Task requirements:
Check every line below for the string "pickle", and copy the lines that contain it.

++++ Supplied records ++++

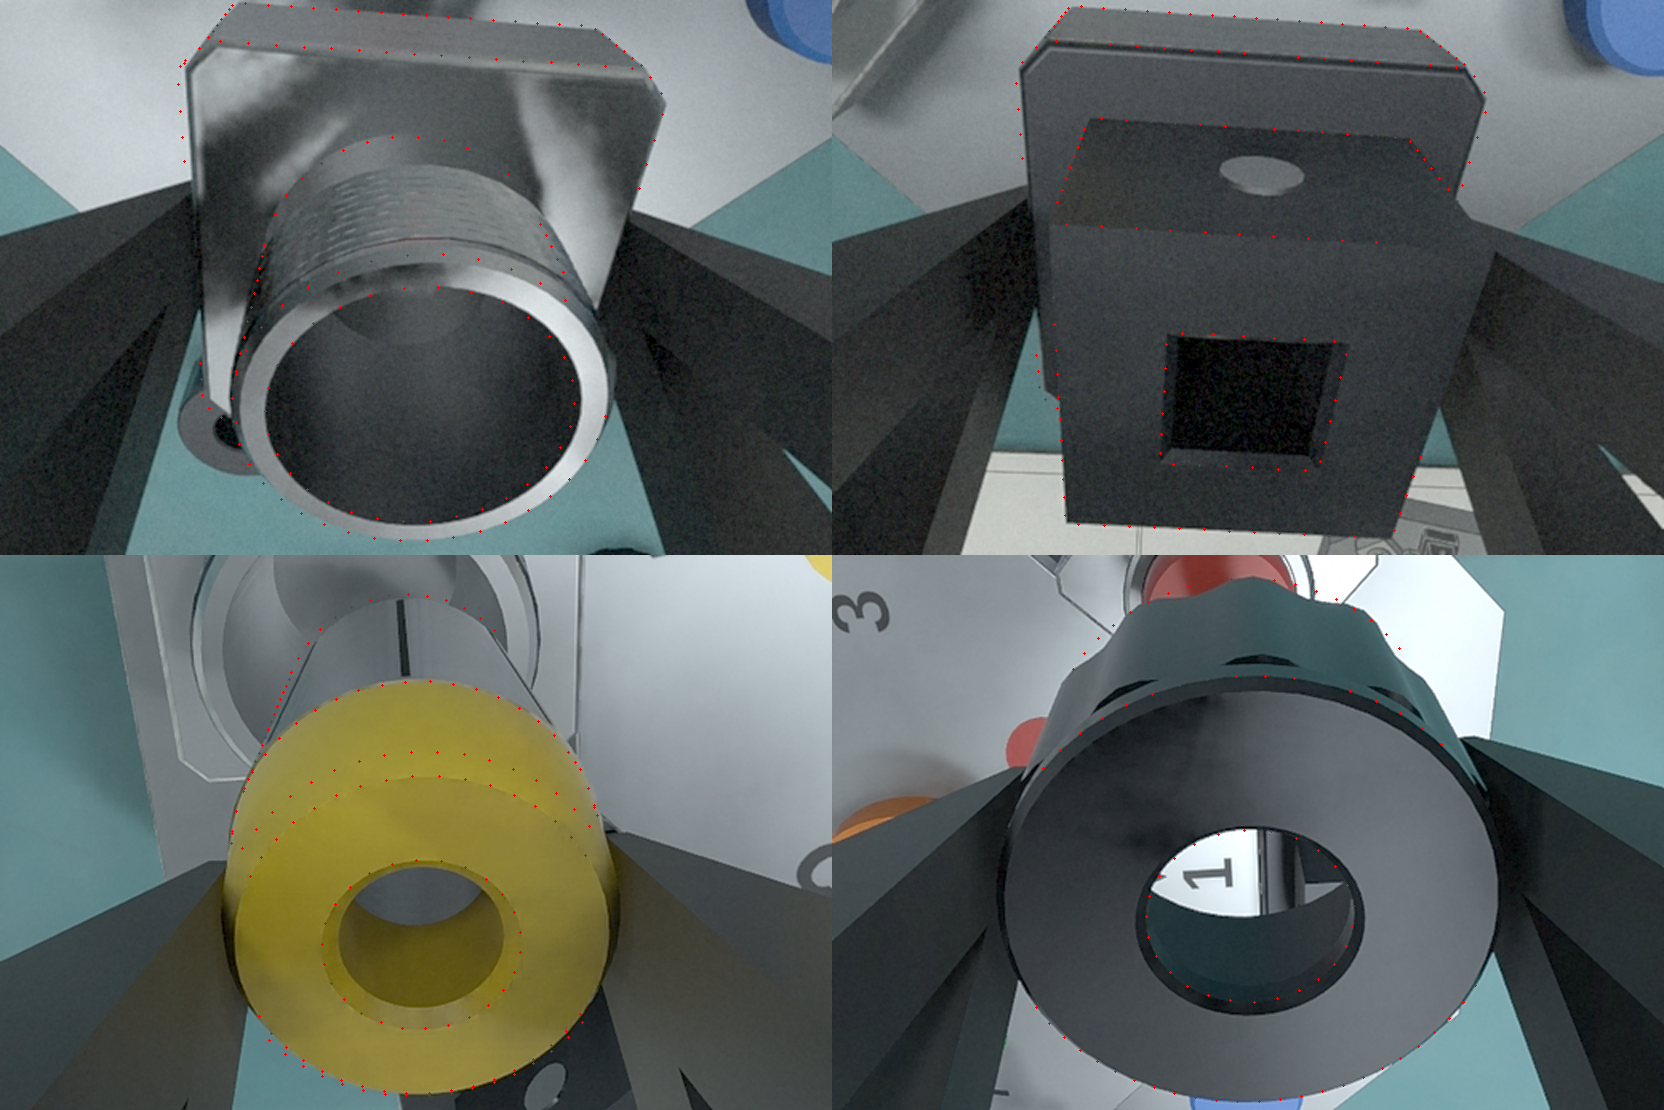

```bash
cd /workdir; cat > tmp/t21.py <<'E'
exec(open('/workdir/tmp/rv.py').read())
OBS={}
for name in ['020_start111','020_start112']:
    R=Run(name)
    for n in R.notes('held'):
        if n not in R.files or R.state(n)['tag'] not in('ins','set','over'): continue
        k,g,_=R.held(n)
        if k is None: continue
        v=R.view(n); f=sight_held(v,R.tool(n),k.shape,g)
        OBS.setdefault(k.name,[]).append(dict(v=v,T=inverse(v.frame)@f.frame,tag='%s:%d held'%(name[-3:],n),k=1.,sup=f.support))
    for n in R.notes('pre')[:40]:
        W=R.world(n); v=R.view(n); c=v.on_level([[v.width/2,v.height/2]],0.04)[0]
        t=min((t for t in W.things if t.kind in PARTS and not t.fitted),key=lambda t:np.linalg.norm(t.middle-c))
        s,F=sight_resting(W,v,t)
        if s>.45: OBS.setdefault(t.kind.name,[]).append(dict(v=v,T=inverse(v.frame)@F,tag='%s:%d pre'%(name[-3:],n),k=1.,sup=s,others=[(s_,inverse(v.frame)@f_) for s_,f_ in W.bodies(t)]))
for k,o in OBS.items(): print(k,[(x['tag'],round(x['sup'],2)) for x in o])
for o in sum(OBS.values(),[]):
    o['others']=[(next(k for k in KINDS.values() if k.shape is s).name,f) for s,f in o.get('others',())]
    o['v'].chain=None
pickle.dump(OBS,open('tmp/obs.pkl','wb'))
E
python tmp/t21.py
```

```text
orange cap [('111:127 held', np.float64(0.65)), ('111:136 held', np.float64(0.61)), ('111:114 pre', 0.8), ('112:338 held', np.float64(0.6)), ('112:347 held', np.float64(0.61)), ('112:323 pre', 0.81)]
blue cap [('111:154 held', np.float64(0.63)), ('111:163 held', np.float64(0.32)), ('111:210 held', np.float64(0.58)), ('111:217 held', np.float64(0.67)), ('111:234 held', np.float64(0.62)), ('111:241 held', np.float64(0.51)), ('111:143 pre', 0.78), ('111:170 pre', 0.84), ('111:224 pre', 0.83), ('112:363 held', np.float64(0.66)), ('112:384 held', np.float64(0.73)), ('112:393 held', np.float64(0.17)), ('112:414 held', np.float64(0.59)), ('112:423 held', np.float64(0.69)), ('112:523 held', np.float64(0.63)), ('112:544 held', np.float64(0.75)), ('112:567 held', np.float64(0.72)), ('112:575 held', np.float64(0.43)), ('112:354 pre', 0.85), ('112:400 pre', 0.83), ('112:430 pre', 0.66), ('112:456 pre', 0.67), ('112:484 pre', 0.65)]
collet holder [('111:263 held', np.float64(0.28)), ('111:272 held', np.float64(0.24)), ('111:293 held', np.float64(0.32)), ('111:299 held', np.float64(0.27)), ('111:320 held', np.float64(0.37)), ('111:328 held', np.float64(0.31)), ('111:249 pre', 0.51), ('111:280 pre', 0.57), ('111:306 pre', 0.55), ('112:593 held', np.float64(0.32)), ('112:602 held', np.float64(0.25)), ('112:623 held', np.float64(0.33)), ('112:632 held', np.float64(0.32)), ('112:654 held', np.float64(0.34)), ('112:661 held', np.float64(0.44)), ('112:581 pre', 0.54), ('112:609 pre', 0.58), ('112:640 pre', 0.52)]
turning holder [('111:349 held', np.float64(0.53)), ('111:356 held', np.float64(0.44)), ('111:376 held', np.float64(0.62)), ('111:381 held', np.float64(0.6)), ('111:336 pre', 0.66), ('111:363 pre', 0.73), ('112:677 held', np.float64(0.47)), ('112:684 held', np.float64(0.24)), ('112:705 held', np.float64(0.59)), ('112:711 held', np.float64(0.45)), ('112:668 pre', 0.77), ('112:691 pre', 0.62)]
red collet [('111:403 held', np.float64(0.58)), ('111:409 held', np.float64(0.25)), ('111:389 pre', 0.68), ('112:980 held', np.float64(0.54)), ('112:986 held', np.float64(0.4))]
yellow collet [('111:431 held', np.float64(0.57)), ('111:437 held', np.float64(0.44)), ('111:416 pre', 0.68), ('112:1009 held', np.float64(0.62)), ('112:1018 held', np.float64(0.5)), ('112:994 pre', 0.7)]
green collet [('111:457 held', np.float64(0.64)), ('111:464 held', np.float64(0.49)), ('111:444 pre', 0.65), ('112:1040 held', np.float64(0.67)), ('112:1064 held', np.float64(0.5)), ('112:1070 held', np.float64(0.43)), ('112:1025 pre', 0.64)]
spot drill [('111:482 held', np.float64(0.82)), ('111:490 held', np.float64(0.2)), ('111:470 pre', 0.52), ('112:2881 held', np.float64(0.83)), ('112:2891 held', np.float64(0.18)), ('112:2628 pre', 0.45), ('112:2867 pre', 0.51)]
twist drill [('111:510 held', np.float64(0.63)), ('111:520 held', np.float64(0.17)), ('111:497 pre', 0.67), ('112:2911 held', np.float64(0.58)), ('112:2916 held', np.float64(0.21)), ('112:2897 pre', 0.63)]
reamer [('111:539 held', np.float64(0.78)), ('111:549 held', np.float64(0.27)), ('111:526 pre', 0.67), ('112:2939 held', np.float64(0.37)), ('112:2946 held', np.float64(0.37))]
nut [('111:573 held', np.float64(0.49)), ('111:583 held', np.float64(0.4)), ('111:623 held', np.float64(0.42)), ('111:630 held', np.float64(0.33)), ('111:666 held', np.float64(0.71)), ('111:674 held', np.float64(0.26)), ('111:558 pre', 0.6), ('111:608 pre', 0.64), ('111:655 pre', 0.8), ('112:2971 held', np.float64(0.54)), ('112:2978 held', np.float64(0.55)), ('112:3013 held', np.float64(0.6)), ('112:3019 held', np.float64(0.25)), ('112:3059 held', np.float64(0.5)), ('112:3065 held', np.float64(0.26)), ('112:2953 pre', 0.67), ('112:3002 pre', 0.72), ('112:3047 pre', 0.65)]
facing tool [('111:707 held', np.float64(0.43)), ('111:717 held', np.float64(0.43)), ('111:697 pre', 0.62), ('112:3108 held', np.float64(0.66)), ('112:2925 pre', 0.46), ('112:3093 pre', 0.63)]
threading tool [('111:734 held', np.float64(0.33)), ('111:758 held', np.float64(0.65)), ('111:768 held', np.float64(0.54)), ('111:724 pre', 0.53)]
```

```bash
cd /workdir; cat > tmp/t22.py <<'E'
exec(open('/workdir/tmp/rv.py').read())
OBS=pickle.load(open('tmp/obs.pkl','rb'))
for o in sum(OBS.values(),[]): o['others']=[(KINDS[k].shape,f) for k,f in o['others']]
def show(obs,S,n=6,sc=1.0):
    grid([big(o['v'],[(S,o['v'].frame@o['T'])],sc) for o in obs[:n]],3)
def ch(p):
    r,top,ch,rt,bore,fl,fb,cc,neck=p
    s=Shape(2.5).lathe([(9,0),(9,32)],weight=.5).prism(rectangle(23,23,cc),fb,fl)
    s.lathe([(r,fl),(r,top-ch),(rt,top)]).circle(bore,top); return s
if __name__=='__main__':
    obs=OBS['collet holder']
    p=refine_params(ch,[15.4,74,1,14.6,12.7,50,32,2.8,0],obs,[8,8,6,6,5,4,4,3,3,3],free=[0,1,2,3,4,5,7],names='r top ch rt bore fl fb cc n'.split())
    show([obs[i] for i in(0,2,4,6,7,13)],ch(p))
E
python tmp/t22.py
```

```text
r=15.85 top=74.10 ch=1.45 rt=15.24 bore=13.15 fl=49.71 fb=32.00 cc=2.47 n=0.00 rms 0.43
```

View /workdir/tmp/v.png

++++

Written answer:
pickle.dump(OBS,open('tmp/obs.pkl','wb'))
OBS=pickle.load(open('tmp/obs.pkl','rb'))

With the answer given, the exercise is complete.